Proposta prevê missão lançada em 2035 para interceptar o cometa interestelar 3I/ATLAS em 2085 usando a manobra Solar Oberth
Nos últimos anos, a exploração espacial tem sido um dos assuntos mais discutidos e fascinantes da humanidade. Desde a chegada do homem à Lua, em 1969, a curiosidade e o desejo de desvendar os mistérios do universo só aumentaram. E agora, uma nova proposta promete levar essa exploração a um nível ainda mais avançado.
A NASA, em parceria com a Agência Espacial Europeia (ESA), está planejando uma missão ambiciosa para interceptar o cometa interestelar 3I/ATLAS em 2085. A proposta prevê o lançamento da missão em 2035, utilizando a manobra Solar Oberth para alcançar o cometa.
Mas o que é exatamente essa manobra e por que ela é tão importante para o sucesso da missão? A manobra Solar Oberth é uma técnica de navegação espacial que aproveita a gravidade do Sol para aumentar a velocidade de uma espaçonave. Essa manobra foi utilizada pela primeira vez em 1967, na missão Mariner 5, e desde então tem sido amplamente utilizada em diversas missões espaciais.

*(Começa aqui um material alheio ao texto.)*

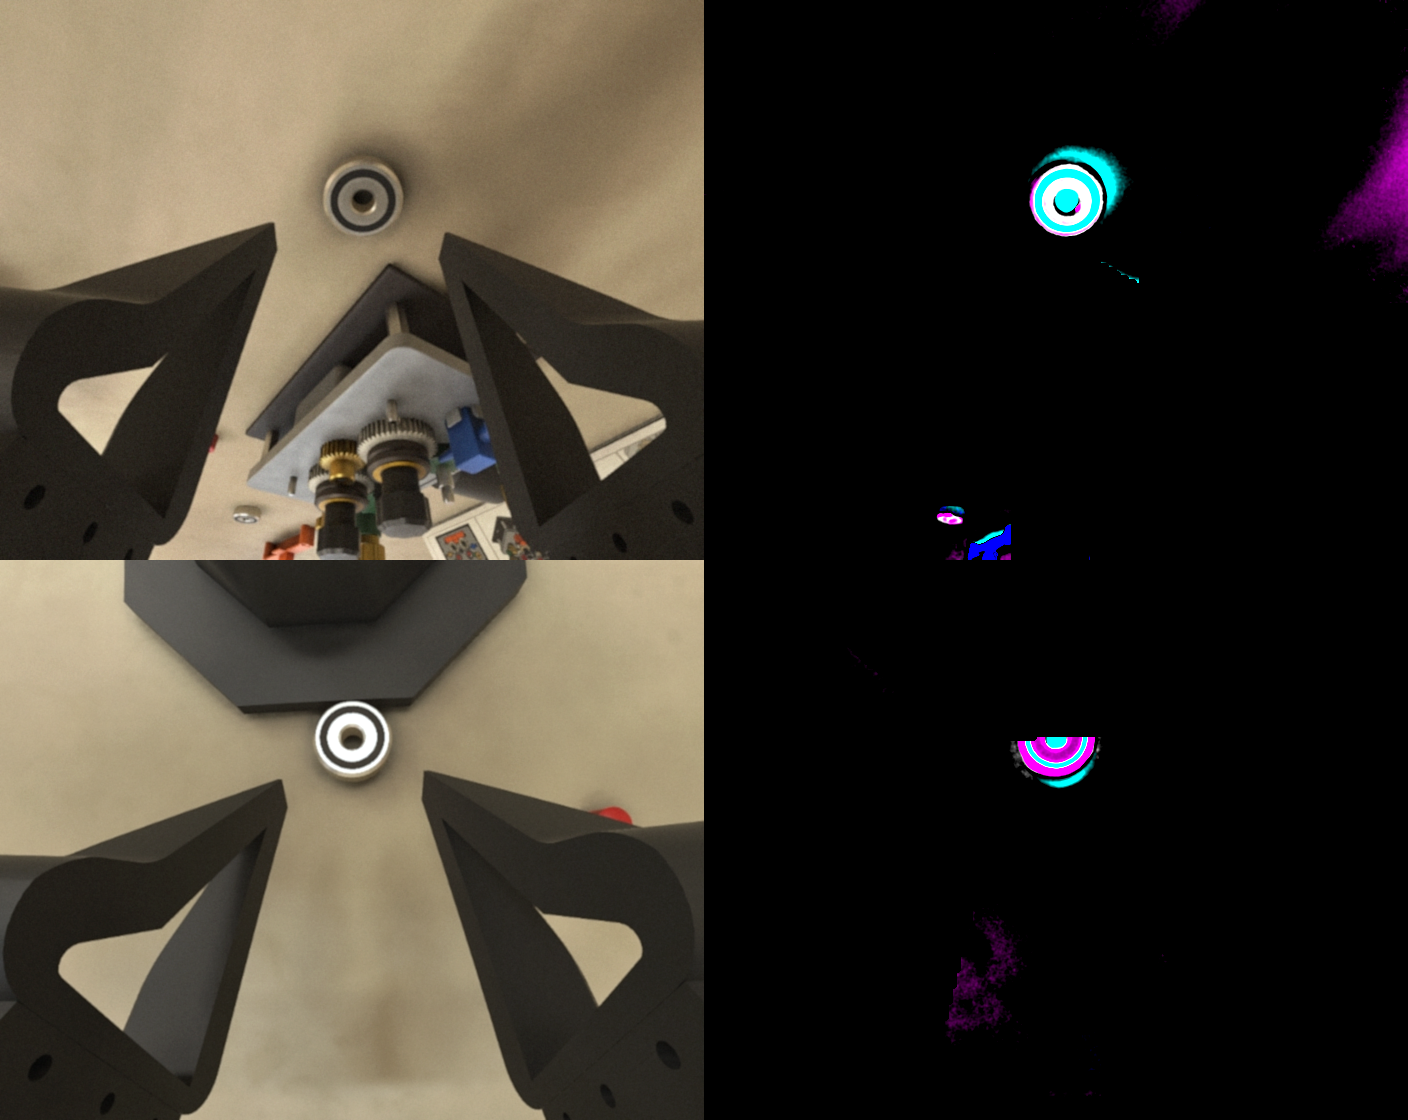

A ideia é lançar a espaçonave em direção ao Sol, aproveitando sua gravidade para ganhar velocidade e, em seguida, utilizar essa velocidade para alcançar o cometa 3I/ATLAS. Essa manobra é fundamental para a missão, pois o cometa está viajando a uma velocidade muito alta e seria impossível alcançá-lo sem o impulso adicional fornecido pela gravidade do Sol.
Mas por que essa missão é tão importante? O cometa 3I/ATLAS é um objeto muito especial, pois é o primeiro cometa interestelar já registrado. Ele foi descoberto em 2019 pelo sistema ATLAS (Asteroid Terrestrial-impact Last Alert System) e, desde então, tem sido objeto de estudo e fascínio por parte dos cientistas.
Acredita-se que o cometa tenha se originado em outro sistema solar e tenha sido capturado pelo nosso sistema solar. Isso o torna uma oportunidade única para estudar a composição e a origem de objetos interestelares, o que pode nos fornecer informações valiosas sobre a formação do universo.
Além disso, a missão também pode nos ajudar a entender melhor a dinâmica dos cometas e como eles podem afetar a Terra. Cometas são corpos celestes compostos principalmente de gelo, poeira e rochas, e sua órbita pode ser influenciada por planetas e outros objetos do sistema solar. Estudar o cometa 3I/ATLAS pode nos ajudar a prever e até mesmo evitar possíveis impactos de cometas na Terra.
A missão também pode nos fornecer informações sobre a possibilidade de vida em outros sistemas solares. Cometas são considerados “mensageiros” do espaço, pois podem conter moléculas orgânicas e até mesmo água, que são essenciais para a existência de vida. Ao estudar o cometa 3I/ATLAS, podemos descobrir se esses elementos também estão presentes em outros sistemas solares.
Mas por que esperar até 2085 para interceptar o cometa? A resposta está na distância entre a Terra e o cometa. No momento, o cometa está a uma distância de cerca de 1,8 bilhão de quilômetros da Terra, o que torna impossível alcançá-lo com a tecnologia atual. No entanto, em 2085, o cometa estará mais próximo da Terra, a uma distância de apenas 11 milhões de quilômetros, o que torna a missão viável.